HA ADOPTADO LA PRESENTE DIRECTIVA :

Artículo 1

Los Estados miembros dispondrán que los análisis previstos para los controles oficiales de los alimentos para animales , en lo que se refiere a su contenido en avoparcina y en monensina sódica , se efectúen de acuerdo con los métodos descritos en el Anexo .

Artículo 2

Los Estados miembros aplicarán las disposiciones legales , reglamentarias y administrativas necesarias para cumplir las disposiciones de la presente Directiva el 1 de diciembre de 1981 e informarán de ello a la Comisión .

Artículo 3

Los destinatarios de la presente Directiva serán los Estados miembros .

Hecho en Bruselas , el 31 de julio de 1981 .

Por la Comisión

El Presidente

Gaston THORN

(1) DO n º L 170 de 3 . 8 . 1970 , p. 2 .

(2) DO n º L 155 de 12 . 7 . 1971 , p. 13 .

(3) DO n º L 279 de 20 . 12 . 1971 , p. 7 .

(4) DO n º L 123 de 29 . 5 . 1972 , p. 6 .

(5) DO n º L 83 de 30 . 3 . 1973 , p. 21 .

(6) DO n º L 108 de 22 . 4 . 1974 , p. 7 .

(7) DO n º L 32 de 5 . 2 . 1975 , p. 26 .

(8) DO n º L 102 de 15 . 4 . 1976 , p. 8 .

(9) DO n º L 206 de 29 . 7 . 1978 , p. 43 .

ANEXO

1 . DETERMINACIÓN DE AVOPARCINA POR DIFUSIÓN DE GELOSA

1 . OBJETO Y ÁMBITO DE APLICACIÓN

El método permite determinar la avoparcina en los alimentos y en las premezclas . El límite inferior de la determinación es de 2 mg/kg ( 2ppm ) . La presencia de antibióticos polietéreos puede interferir en la determinación .

2 . PRINCIPIO

La muestra se somete a una extracción con una mezcla de acetona/agua/ácido clorhídrico . La actividad antibiótica del extracto se determina midiendo la difusión de la avoparcina en un medio gelosado , sembrado con Bacillus subtilis . La difusión se manifiesta por la formación de zonas de inhibición del microorganismo . El diámetro de estas zonas se considera directamente proporcional al logaritmo de la concentración en antibiótico para la gama de concentraciones utilizadas .

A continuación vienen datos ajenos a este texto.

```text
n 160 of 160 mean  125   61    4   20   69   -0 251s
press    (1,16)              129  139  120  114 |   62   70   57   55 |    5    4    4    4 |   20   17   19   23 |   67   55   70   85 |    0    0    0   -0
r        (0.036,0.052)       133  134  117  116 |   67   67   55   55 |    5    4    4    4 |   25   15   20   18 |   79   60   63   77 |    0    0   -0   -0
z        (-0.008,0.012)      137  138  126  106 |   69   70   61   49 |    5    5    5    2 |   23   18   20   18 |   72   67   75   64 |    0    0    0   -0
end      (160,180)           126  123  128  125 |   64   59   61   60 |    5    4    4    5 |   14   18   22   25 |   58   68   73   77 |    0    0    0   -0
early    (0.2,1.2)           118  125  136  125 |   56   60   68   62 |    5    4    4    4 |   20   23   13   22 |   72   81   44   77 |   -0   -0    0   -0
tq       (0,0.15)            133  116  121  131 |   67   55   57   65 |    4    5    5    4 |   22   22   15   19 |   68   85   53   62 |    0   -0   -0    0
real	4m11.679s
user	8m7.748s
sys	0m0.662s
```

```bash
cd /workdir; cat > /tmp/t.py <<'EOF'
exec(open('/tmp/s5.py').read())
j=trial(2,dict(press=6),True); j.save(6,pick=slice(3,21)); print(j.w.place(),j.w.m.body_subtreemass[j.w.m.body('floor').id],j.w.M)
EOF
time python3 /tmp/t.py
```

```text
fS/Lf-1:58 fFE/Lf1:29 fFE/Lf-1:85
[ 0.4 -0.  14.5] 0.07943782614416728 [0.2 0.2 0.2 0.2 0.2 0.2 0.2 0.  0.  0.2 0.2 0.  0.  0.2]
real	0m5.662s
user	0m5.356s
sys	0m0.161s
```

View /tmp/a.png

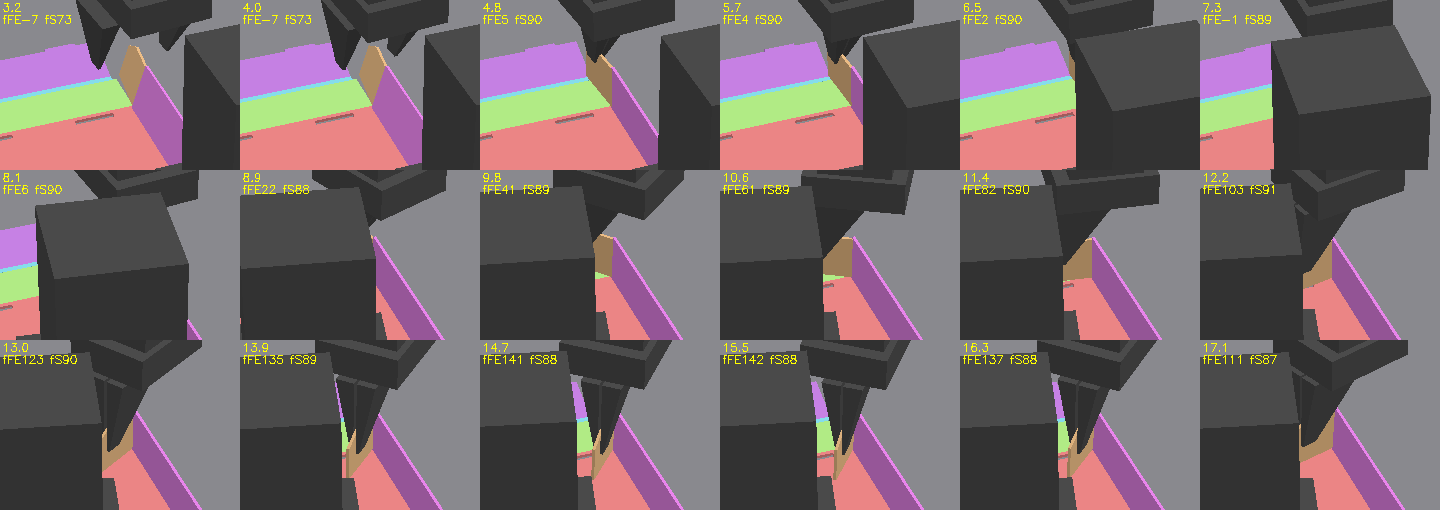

3 . MICROORGANISMO : BACILLUS SUBTILIS ATCC 6633 ( NCIB 8054 )

3.1 . Mantenimiento de la cepa

Sembrar el medio de cultivo ( 4.1 ) en tubos inclinados , con Bacillus subtilis . Incubar durante una noche a 30 ° C , conservar en un refrigerador a 4 ° C aproximadamente y renovar la siembra todos los meses .

3.2 . Preparación de la suspensión de esporas (1)

Recoger los gérmenes de un tubo de gelosa ( 3.1 ) , de preparación reciente , con ayuda de 2 a 3 ml de agua esterilizada . Sembrar con esta suspensión 300 ml del medio de cultivo ( 4.1 ) en un frasco de Roux e incubar durante tres a cinco días a 30 ° C . Después de controlar la esporulación al microscopio , recoger las esporas en 15 ml de etanol ( 4.2 ) y homogeneizar . Esta suspensión puede conservarse por lo menos cinco meses a 4 ° C aproximadamente .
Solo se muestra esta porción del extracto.